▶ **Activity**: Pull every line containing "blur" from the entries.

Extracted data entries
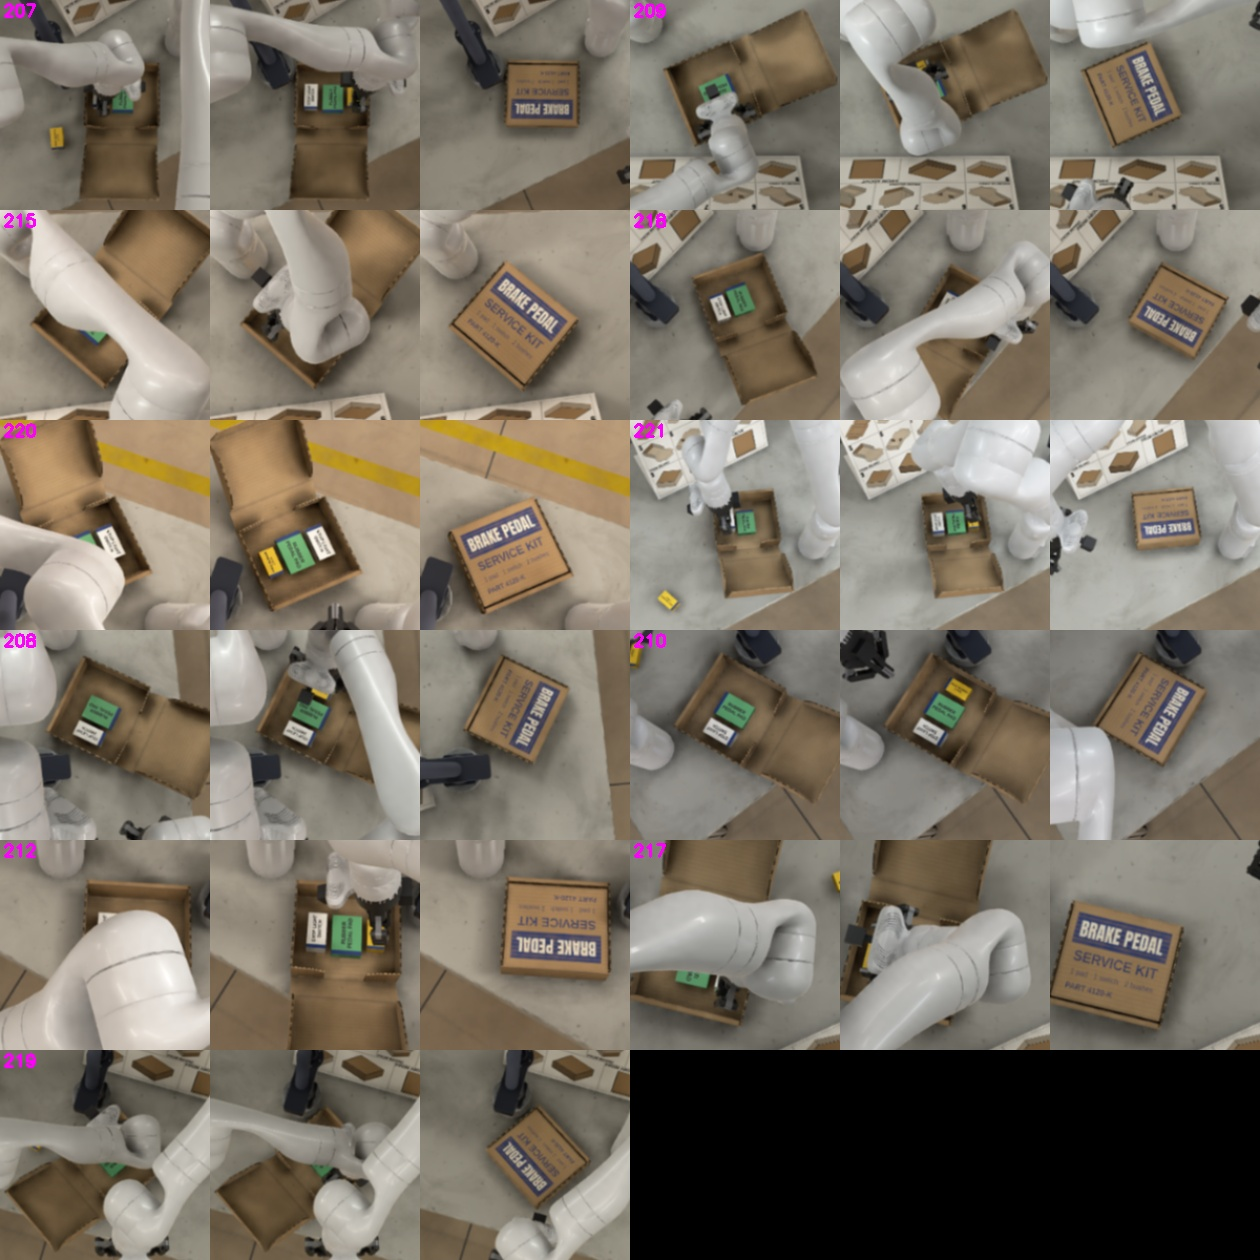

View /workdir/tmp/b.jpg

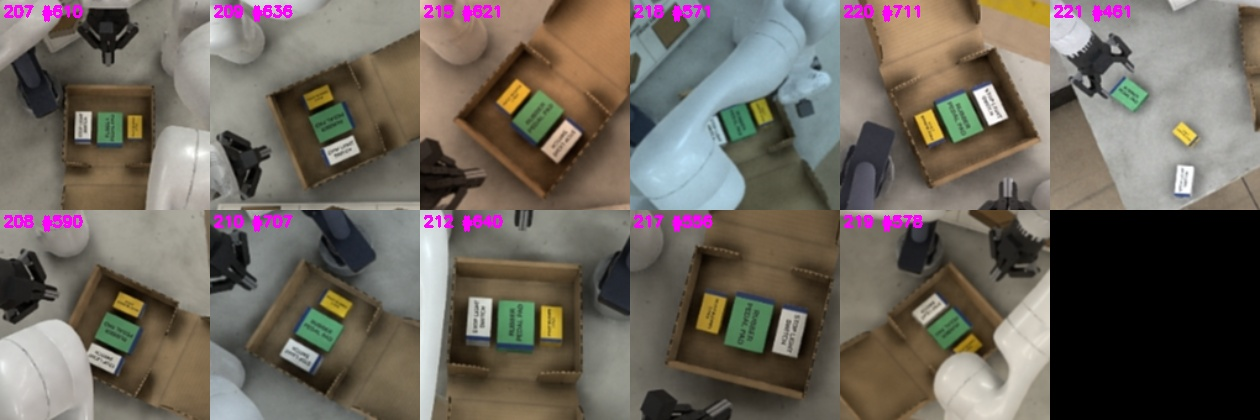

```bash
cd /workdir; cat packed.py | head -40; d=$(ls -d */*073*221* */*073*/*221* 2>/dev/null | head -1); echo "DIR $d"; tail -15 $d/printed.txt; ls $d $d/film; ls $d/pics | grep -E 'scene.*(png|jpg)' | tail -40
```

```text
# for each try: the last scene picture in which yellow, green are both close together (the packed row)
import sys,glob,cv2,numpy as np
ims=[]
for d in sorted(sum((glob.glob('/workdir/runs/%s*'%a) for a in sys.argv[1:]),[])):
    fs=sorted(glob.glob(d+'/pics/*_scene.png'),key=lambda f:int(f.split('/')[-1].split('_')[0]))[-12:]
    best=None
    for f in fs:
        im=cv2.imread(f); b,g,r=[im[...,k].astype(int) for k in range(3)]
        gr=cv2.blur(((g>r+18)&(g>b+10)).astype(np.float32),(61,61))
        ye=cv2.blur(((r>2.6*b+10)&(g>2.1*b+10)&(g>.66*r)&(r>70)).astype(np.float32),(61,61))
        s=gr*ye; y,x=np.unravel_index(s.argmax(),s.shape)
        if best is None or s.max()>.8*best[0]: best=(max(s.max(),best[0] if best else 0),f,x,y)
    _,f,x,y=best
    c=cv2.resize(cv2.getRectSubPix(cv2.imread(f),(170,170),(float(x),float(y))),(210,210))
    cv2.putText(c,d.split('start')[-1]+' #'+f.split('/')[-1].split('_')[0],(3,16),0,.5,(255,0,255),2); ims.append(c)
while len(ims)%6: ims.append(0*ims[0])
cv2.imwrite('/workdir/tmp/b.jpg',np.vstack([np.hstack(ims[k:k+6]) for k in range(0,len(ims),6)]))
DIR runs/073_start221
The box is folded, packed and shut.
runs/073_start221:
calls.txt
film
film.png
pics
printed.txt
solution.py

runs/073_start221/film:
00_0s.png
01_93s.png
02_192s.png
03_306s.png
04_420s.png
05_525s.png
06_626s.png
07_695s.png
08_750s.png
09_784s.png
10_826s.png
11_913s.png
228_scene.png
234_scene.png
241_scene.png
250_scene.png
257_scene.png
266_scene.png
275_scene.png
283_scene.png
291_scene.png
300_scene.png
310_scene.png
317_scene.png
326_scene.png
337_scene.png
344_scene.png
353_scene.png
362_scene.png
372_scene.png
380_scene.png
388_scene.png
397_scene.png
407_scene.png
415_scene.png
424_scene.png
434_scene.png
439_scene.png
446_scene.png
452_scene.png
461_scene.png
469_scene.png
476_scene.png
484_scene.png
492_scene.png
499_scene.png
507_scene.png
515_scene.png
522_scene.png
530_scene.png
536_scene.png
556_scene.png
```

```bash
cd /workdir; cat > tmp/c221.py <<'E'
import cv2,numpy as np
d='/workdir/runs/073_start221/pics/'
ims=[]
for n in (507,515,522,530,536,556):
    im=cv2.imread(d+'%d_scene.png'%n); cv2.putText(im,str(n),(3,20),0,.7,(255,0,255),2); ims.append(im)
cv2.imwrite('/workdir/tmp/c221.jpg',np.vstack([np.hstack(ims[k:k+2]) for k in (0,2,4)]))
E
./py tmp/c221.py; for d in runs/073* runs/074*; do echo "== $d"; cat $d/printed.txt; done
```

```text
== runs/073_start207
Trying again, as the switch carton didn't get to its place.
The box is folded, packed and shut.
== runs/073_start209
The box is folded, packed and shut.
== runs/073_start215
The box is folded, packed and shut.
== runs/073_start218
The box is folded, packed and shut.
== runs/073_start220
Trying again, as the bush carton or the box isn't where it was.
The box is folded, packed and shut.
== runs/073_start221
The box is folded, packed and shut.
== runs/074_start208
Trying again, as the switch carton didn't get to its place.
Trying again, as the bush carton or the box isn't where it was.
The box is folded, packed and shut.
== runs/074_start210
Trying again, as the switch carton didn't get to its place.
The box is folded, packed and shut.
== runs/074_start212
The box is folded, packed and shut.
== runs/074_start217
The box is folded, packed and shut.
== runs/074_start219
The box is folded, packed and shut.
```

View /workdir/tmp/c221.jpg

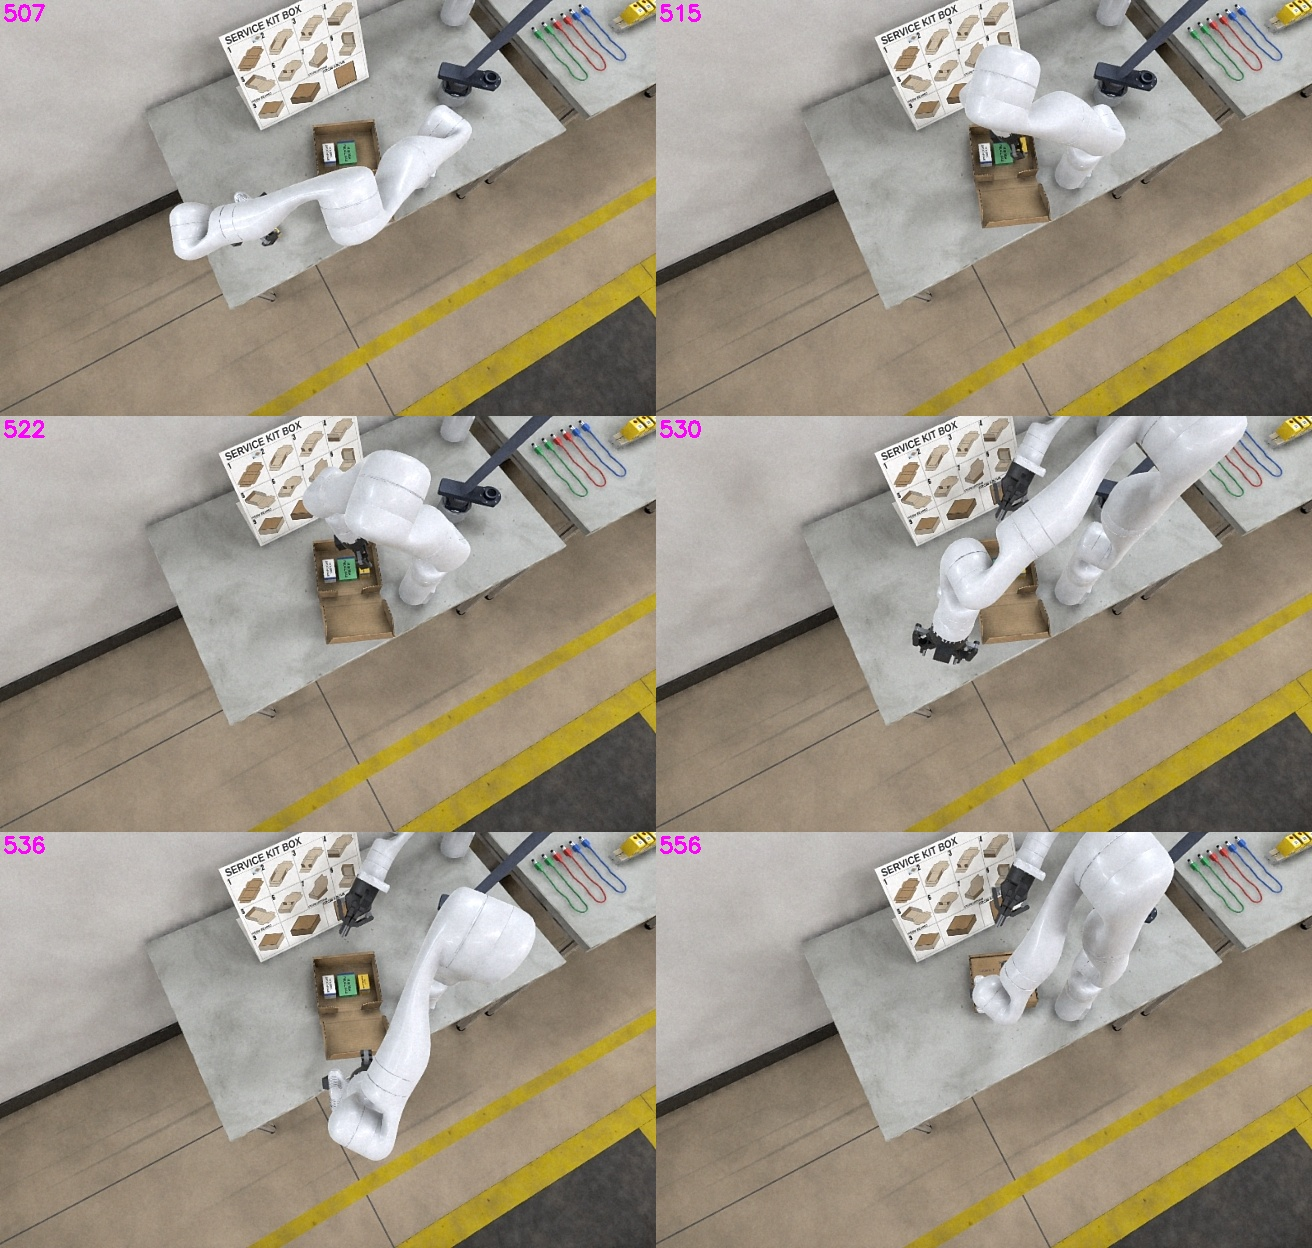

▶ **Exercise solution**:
        gr=cv2.blur(((g>r+18)&(g>b+10)).astype(np.float32),(61,61))
        ye=cv2.blur(((r>2.6*b+10)&(g>2.1*b+10)&(g>.66*r)&(r>70)).astype(np.float32),(61,61))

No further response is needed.